[51.1] “While our affairs in the open country are in this unhappy state, the situation within the walls is no less terrible. For we have neither provided ourselves with allies well in advance, as if we expected to be besieged, nor are we, unaided, sufficiently numerous to resist so many hostile nations; and even of this small and inadequate army the greater part consists of plebeians — labourers, clients, and artisans — not altogether trustworthy guardians for a tottering aristocracy. Moreover, the continual desertion of these now to the seceders has rendered all the rest liable to suspicion. [2] But more than all these things, the impossibility of bringing in provisions while the country is in the power of the enemy already terrifies us, and when we are once in actual want, will terrify us still more; and, apart from this, the war allows not a moment’s peace of mind. Yet surpassing all these calamities are the wretched wives, the infant children, and aged parents of the seceders wandering to and fro in the Forum and through every street, in pitiful garb and postures of mourning, weeping, supplicating, clinging to the hands and knees of everyone and bewailing the forlorn condition that afflicts them now and will according to them even more — a dreadful and intolerable sight! [3] No one, surely, is of so cruel a nature as not to have his heart touched at seeing these things, or to feel some sympathy for the misfortunes of his fellow-creatures. So that, if we are not going to trust the good faith of the plebeians, we shall have to get rid of these persons also, since some of them will be of no use while we are under siege and the others cannot be relied on to remain friendly. But when these too are driven away, what forces will be left to defend the city? And depending upon what assistance shall we dare to encounter these perils? Yet as for our natural refuge and our only trustworthy hope, the patrician youth, they are few, as you see, and it behooves us not to let our spirits rise because of them. Why, then, do those who propose that we submit to war indulge in nonsense and deceive us, instead of openly advising us to deliver up the city at once to our enemies without bloodshed and without trouble?

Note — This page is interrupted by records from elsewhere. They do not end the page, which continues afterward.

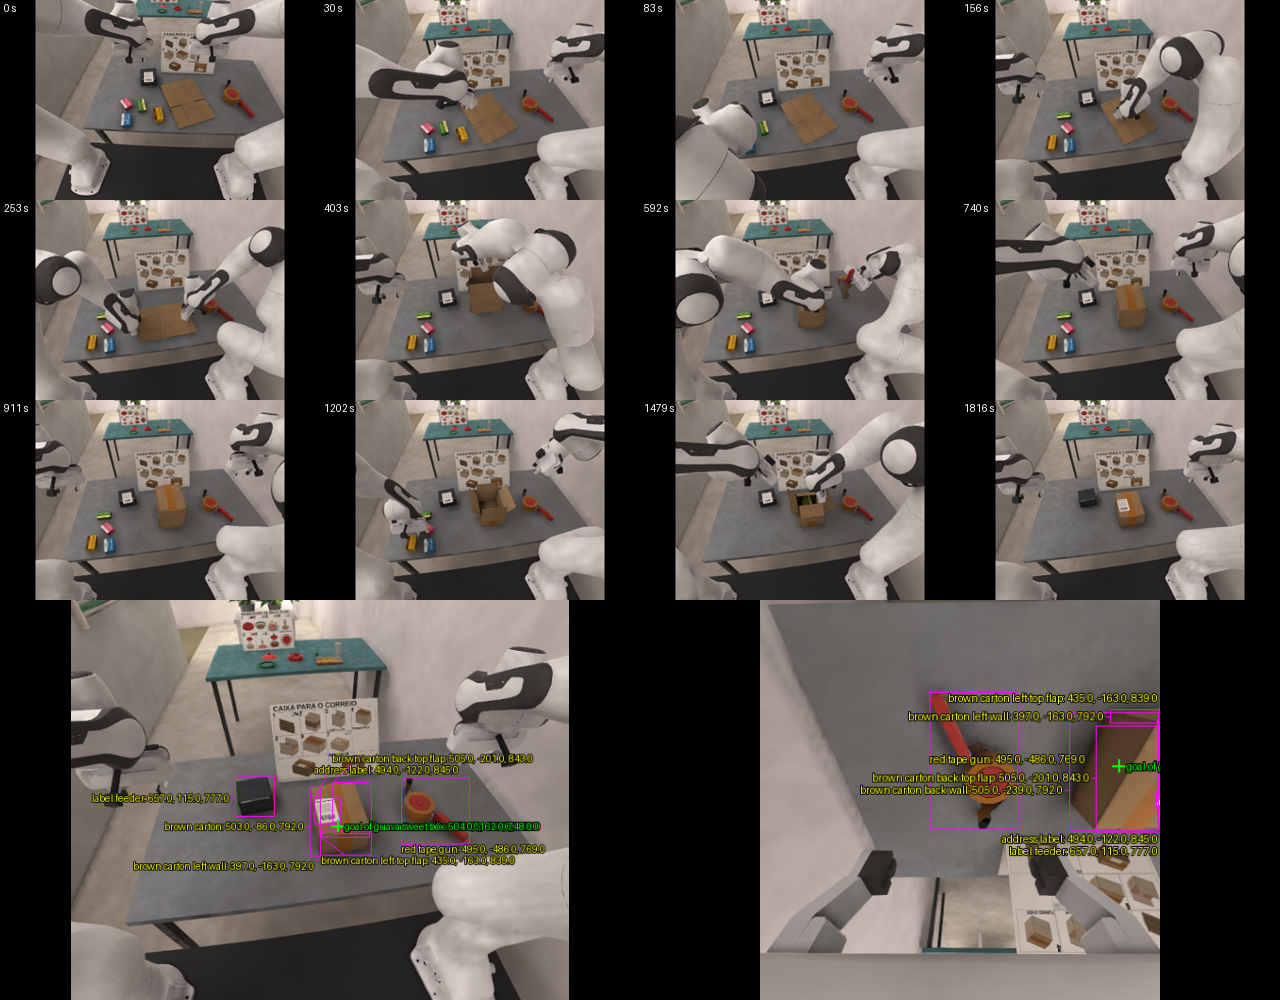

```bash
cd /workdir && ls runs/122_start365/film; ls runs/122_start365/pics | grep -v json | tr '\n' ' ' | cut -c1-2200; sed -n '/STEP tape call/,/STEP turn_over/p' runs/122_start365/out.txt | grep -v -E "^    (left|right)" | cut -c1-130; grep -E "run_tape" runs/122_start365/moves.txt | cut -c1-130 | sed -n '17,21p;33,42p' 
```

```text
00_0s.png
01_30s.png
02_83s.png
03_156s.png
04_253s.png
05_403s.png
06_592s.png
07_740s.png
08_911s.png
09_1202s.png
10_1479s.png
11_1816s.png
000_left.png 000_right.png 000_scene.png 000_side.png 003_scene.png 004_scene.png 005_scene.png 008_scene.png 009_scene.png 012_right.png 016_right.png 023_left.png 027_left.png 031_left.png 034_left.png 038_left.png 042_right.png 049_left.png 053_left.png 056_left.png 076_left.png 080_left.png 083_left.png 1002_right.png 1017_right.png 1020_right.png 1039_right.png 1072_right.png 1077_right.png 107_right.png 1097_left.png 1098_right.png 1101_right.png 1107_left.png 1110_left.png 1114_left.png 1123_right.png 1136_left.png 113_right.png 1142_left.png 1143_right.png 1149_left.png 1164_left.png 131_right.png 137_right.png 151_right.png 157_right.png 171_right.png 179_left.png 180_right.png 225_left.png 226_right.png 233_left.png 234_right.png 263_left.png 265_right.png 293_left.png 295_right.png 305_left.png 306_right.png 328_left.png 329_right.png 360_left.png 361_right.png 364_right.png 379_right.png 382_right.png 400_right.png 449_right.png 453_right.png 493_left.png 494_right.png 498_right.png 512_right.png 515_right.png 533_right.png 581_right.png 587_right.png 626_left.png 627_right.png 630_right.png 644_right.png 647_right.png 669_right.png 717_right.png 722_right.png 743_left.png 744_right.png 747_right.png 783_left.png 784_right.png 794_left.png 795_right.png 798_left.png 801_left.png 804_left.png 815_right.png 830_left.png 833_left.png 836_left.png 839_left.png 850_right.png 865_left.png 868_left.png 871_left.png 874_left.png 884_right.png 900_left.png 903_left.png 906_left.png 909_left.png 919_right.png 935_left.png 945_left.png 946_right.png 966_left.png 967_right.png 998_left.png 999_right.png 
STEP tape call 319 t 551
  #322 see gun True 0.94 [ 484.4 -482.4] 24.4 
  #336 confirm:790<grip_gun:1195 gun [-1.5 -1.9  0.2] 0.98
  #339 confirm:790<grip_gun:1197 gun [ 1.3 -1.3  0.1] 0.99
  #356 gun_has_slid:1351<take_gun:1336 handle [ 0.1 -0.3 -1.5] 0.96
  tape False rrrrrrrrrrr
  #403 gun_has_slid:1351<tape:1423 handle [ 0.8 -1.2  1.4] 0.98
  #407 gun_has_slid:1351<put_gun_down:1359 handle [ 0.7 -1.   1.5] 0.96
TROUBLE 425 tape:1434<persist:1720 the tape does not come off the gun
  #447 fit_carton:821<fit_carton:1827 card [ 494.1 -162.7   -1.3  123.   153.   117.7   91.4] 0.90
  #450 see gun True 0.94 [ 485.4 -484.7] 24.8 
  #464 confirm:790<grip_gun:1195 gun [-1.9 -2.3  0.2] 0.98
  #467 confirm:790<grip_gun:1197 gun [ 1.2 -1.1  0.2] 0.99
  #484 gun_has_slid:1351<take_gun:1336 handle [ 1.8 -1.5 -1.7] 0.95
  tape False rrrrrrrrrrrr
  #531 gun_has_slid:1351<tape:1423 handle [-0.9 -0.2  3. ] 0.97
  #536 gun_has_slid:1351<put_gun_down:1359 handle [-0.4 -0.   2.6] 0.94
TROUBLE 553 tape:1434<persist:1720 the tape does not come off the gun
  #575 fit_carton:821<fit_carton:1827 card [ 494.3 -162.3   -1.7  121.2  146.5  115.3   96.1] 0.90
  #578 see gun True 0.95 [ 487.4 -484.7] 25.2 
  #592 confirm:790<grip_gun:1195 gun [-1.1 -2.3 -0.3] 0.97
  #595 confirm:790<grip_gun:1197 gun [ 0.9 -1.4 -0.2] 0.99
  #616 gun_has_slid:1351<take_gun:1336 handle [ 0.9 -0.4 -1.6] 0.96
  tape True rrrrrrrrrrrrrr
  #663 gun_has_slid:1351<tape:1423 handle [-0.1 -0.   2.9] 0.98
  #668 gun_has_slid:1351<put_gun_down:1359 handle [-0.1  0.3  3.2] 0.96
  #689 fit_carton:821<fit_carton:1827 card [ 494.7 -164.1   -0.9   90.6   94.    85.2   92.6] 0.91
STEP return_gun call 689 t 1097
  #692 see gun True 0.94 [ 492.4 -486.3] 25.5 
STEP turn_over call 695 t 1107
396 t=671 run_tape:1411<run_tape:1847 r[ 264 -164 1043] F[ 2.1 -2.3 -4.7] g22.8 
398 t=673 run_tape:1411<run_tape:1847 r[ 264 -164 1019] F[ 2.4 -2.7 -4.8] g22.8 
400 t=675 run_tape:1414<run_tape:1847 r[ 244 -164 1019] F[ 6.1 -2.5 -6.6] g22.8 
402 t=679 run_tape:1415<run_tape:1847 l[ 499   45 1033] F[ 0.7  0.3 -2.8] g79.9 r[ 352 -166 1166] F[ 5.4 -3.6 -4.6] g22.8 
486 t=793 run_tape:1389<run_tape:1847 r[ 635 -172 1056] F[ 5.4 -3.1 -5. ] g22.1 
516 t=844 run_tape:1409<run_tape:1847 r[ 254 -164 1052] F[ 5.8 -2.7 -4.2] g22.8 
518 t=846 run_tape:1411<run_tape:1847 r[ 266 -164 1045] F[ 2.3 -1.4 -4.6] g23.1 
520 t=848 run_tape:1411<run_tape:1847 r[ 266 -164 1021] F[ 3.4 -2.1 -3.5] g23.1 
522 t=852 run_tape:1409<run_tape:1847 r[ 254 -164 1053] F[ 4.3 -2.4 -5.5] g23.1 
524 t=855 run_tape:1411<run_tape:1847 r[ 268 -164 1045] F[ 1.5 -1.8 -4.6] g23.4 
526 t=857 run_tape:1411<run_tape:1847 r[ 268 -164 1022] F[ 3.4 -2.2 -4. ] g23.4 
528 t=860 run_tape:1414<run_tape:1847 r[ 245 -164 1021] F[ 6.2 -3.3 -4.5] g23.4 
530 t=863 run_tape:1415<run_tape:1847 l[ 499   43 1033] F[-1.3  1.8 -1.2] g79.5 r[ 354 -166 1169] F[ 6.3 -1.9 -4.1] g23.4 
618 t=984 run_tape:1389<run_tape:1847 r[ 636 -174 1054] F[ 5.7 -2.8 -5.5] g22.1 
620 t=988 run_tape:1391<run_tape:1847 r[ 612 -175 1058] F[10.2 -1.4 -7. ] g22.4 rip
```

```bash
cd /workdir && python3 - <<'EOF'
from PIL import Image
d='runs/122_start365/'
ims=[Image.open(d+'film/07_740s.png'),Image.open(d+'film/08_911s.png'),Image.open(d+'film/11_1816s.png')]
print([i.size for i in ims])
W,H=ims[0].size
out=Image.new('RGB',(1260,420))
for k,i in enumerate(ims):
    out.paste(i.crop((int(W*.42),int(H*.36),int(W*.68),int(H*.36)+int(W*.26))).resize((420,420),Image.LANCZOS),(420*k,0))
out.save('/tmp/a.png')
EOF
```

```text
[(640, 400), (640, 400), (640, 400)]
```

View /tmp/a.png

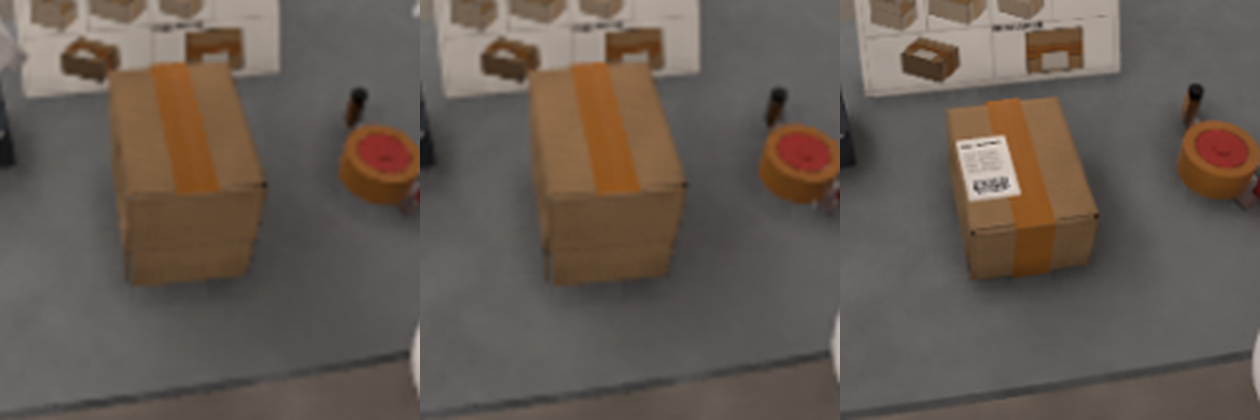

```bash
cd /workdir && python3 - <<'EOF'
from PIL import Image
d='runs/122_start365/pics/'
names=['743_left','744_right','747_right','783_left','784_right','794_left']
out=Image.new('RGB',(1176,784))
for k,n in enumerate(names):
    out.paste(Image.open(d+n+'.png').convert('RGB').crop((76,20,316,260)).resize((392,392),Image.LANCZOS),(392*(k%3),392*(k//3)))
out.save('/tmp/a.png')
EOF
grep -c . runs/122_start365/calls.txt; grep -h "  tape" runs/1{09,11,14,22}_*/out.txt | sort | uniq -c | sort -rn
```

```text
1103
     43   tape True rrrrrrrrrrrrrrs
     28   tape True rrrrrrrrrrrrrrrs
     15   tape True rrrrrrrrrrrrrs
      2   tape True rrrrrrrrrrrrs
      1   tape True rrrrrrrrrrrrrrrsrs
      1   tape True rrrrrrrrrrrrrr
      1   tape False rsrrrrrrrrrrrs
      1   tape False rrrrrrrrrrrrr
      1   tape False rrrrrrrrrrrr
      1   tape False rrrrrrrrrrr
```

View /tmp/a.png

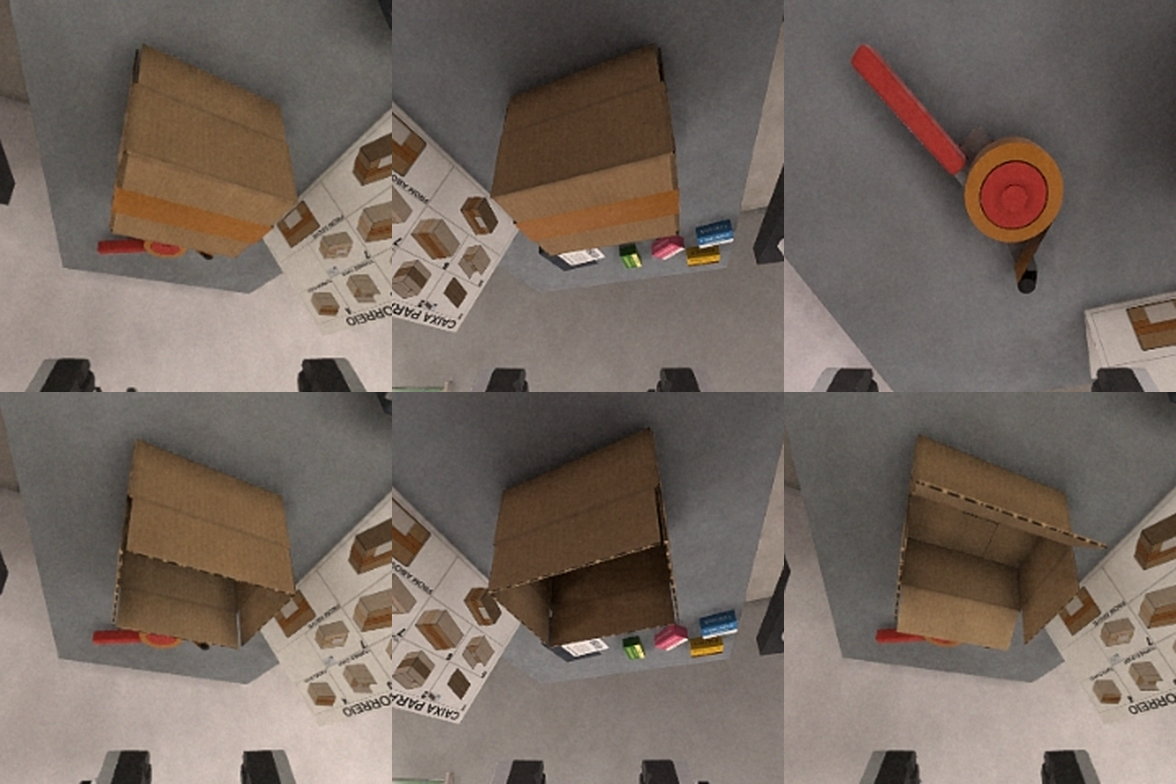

[52.1] “But perhaps I myself am infatuated when I speak thus, and am asking you to fear things that are not formidable. The commonwealth is very likely threatened with no other danger as yet than a change of inhabitants, a matter of no serious consequence; and it would be very easy for us to receive into the body politic a multitude of labourers and clients from every nation and place. [2] For this is the plan which many of the opponents of the plebeians keep prating of, and these by no means the most unimportant of them; to such a pitch of folly, indeed, have some already come, that instead of expressing salutary opinions they utter wishes impossible of realization. But I should like to ask these men: What superabundance of time will be afforded us to carry out these plans when the enemy is so near the city? What allowance will be made for the tarrying and delay of our auxiliaries who are to come, though we are in the midst of perils that do not tarry or delay? What man or what god will grant us security and will without molestation get together reinforcements from every quarter and conduct them hither? Besides, who are the people who will leave their own countries and remove to us? Are they such as have habitations, families, fortunes, and the respect of their fellow-citizens because of the distinction of their ancestors or a reputation for their own merit? And yet who would consent to leave behind his own blessings in order to share ignominiously the misfortunes of others? For they will come hither to share, not in peace and luxury, but in dangers and war, the successful issue of which cannot be foreseen. [3] Or shall we bring in a multitude of homeless plebeians, like those driven from hence, who because of debts, judgments, and other like misfortunes will gladly remove to any place that may offer? But these, even though otherwise of a good and modest disposition — to concede them this much — yet just because of their being neither native born nor of like habits with us, and because they will not be acquainted with our customs, laws, and training, would no doubt be far, nay infinitely, worse than our own plebeians.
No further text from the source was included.